# Runge-Kutta 4th order method

Apps in the last two posts (see here and here) differ in another important regard: the first app plots analytical solution of one ODE, while the second plots numerical solution of another ODE. Numerical solution is chosen, because it is impossible to obtain analytical solution.

Here, in this post, we will numerically solve ODE:

\begin{equation} \frac{d}{d t} x = - \left( x + a \right)^2 . \label{eq:rk4-ode} \end{equation}

It is simple enough to have analytical solution and thus we can compare two different numerical solution methods: Euler method and Runge-Kutta 4th order method.

## Euler method

As we have already discussed Euler method relies on the definition of derivative. When solving using Euler method we rewrite ODE as difference equation:

\begin{equation} \frac{\Delta x}{\Delta t} = - \left( x_i + a \right)^2 , \end{equation}

and then as iterative equation:

\begin{equation} x_{i+1} = x_i - \left( x_i + a \right)^2 \Delta t . \end{equation}

The above is obviously correct in the limit \( \Delta t \rightarrow 0 \), but in real life we can't numerically take a limit. Therefore we need a more precise method.

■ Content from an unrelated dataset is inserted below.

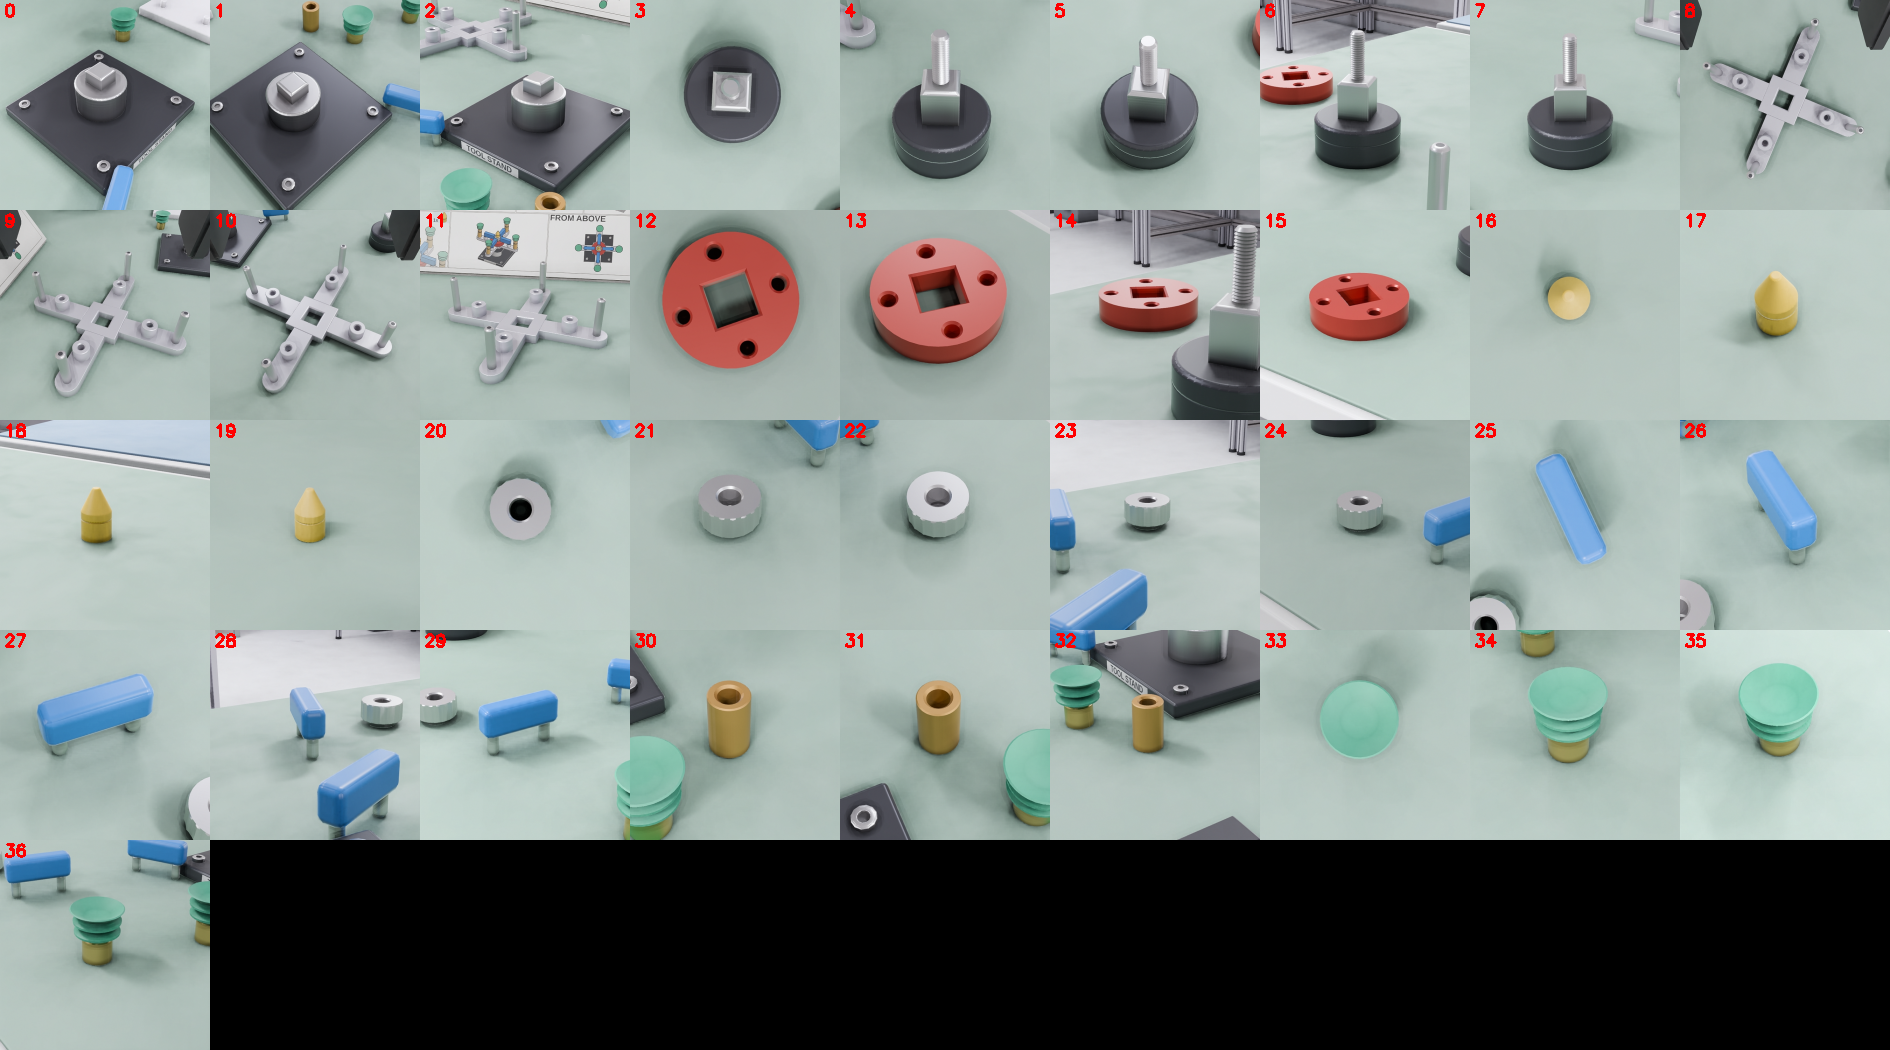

## 4th order Runge-Kutta method

The core idea of Runge-Kutta methods is to estimate average slope over couple of points within integration step \( \Delta t \):

\begin{equation} x_{i+1} = x_i + \langle \alpha \rangle \Delta t. \end{equation}

For the 4th order method the average slope is estimated over four points:

\begin{equation} \langle \alpha \rangle = \frac{k_1 + 2 k_2 + 2 k_3 + k_4}{6} , \end{equation}

where \( k_i \) are four slope estimates. These are obtained like this:

\begin{equation} k_1 = f(x_i, t_i) , \end{equation}

\begin{equation} k_2 = f(x_i + k_1 \frac{h}{2}, t_i + \frac{h}{2}) , \end{equation}

\begin{equation} k_3 = f(x_i + k_2 \frac{h}{2}, t_i + \frac{h}{2}) , \end{equation}

\begin{equation} k_4 = f(x_i + k_3 h, t_i + h) . \end{equation}

\( k_2 \) and \( k_3 \) provide estimates of slopes at the mid point, thus they are given more weight than the edge points. This is the intuition I have behind this method. While the derivation is quite an interesting exercise, but it is beyond the scope of this post.

If we want to use this method to solve our ODE, we then must make explicit that:

\begin{equation} f(x, t) = - \left( x + a \right)^2 . \end{equation}

## Interactive app

The interactive app below plots the analytical solution (black curve) of the ODE \eqref{eq:rk4-ode} as well as its numerical solution. You can choose the ODE parameter \( a \), solution method and its parameters \( t_max \) (indicates time until which the solution is calculated) and \( \Delta t \).

Notice that 4th order Runge-Kutta method provides reasonable solution even for big \( \Delta t \), while Euler method requires noticeably smaller \( \Delta t \) to look decent. The bigger the slope, the more apparent the difference is.